Lulz, I remember this awful save the environment books I read recently. At the time I thought it was the greatest thing since unsliced bread, but in retrospect it was awful. The Caretaker Trilogy, I think.

Anyone read it?
"the Dark Army" ahahahah
It wasn't actually poorly written, just riddled with fanservice and jailbait, full of stupid aesops, and full of lameness.

Seriously...someone needs to read the evil overlord list, methinks. It should have been called the fashionably clad army.
"the army in stylish Hugo Boss uniforms".

The more bad fic and bad writing I read, the more determined I become to make my writing suck as little as possible. no fucking Sues, ever ever ever
I suppose.

*judgement of books is awful*

I kinda want to write a book with a Sue protagonist perfect at everything.

Then it turns out that it was because he was genetically and mentally prepared that way by the villain, and the villain has brainwashed him like in Bioshock (Lulspoiler) and makes him kill all his friends with his uber sue powers.

:D
That would be great :D (And the only thing he can't do is kill the villain. So he goes home and works at a gas station...)

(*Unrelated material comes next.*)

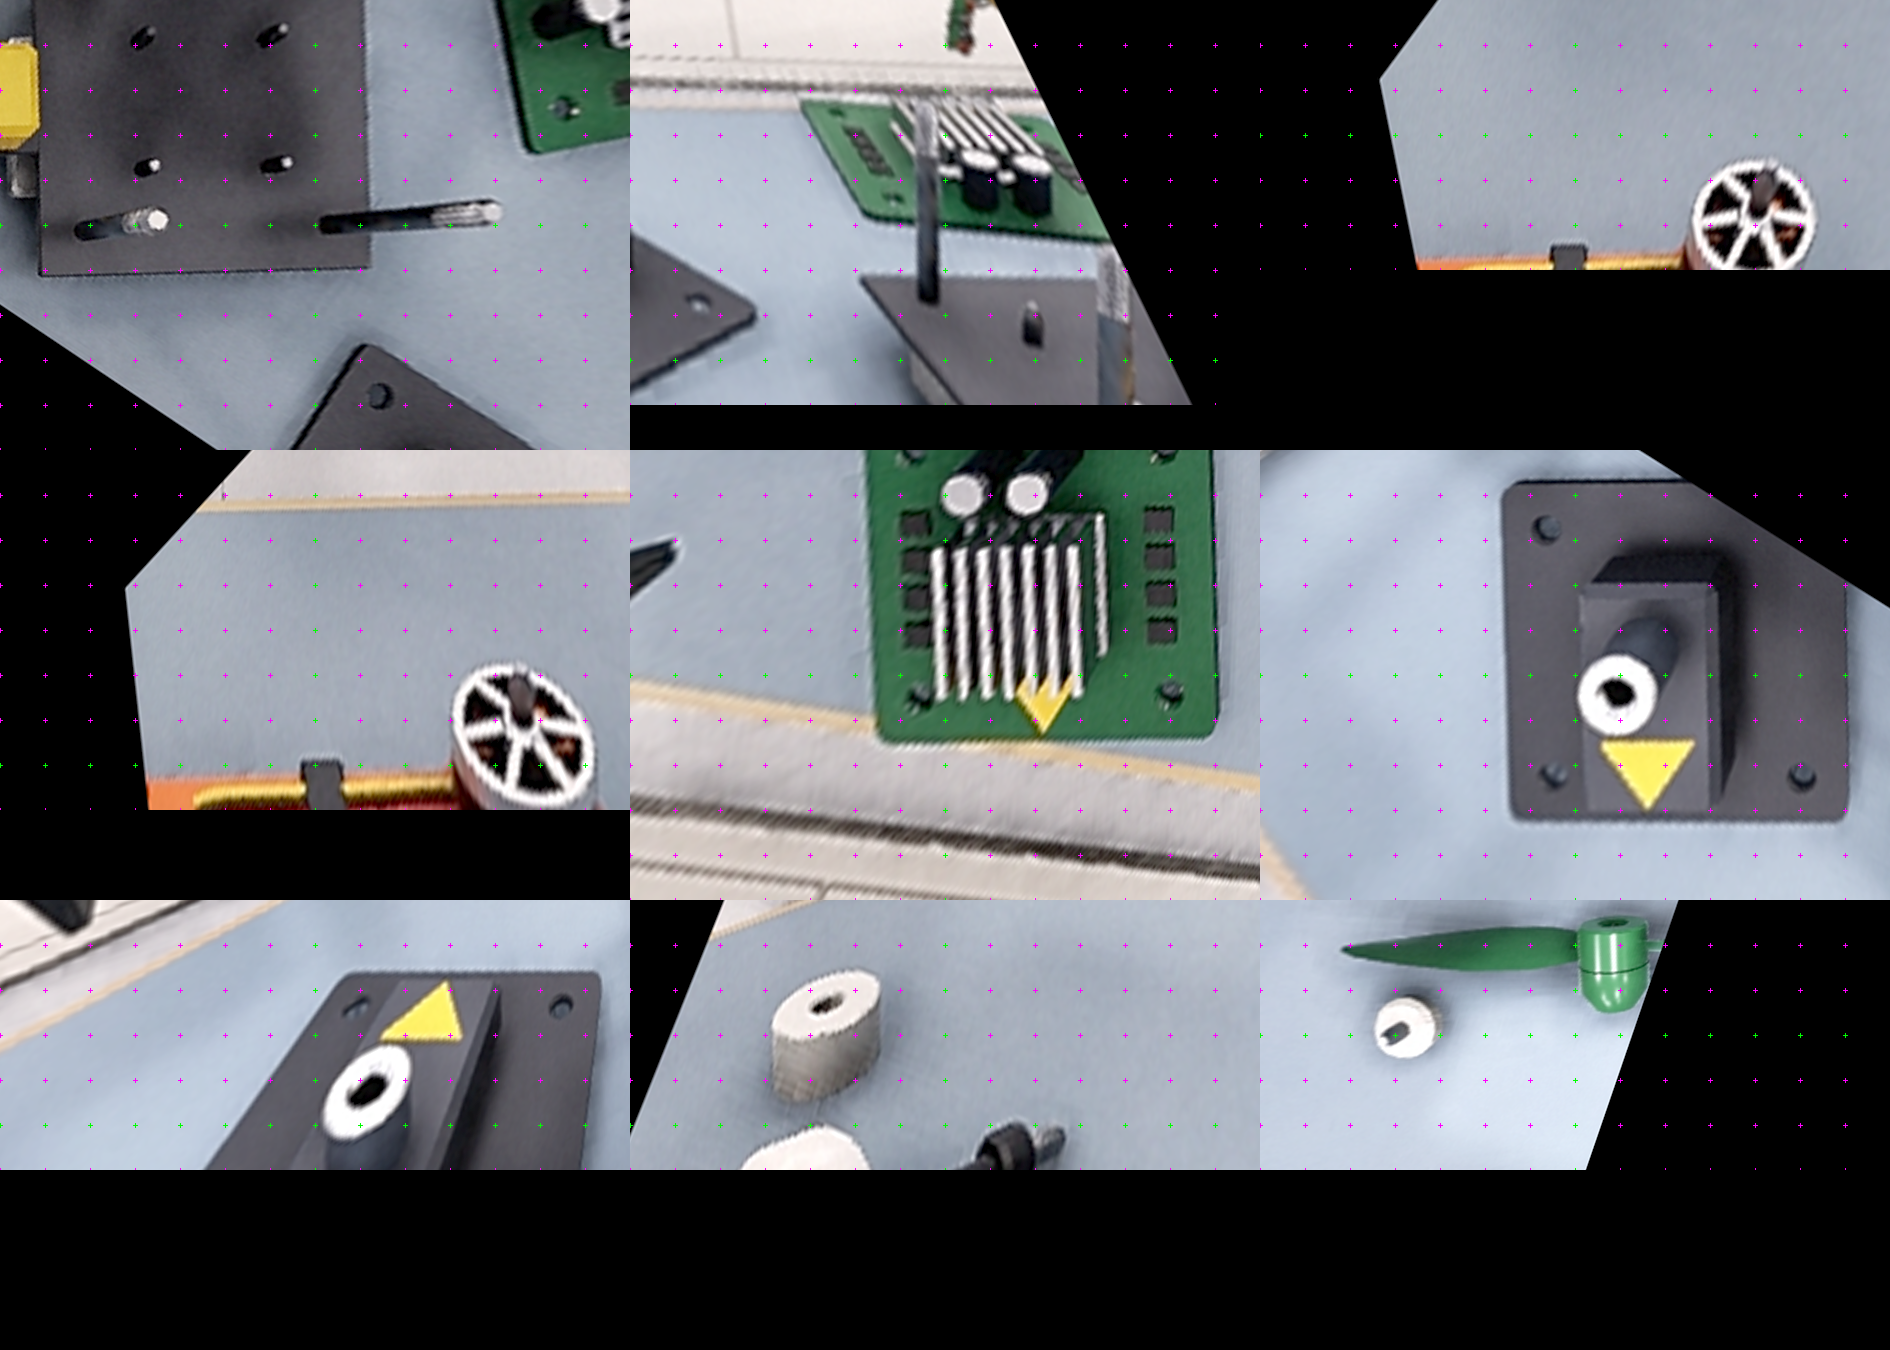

._. I have a cast of mostly normal, boring, academic people in their thirties to late forties, plus one wacko and a little girl. And some dogs. And everyone is very straitlaced by modern standards.

Also, I already hate my main character, and the only one I love dies halfway through.

I kind of wrote no-Sues-ever into the plot.
Oh, no.

He's going to be the villain's slave, and destroy everyone and everything he cares about.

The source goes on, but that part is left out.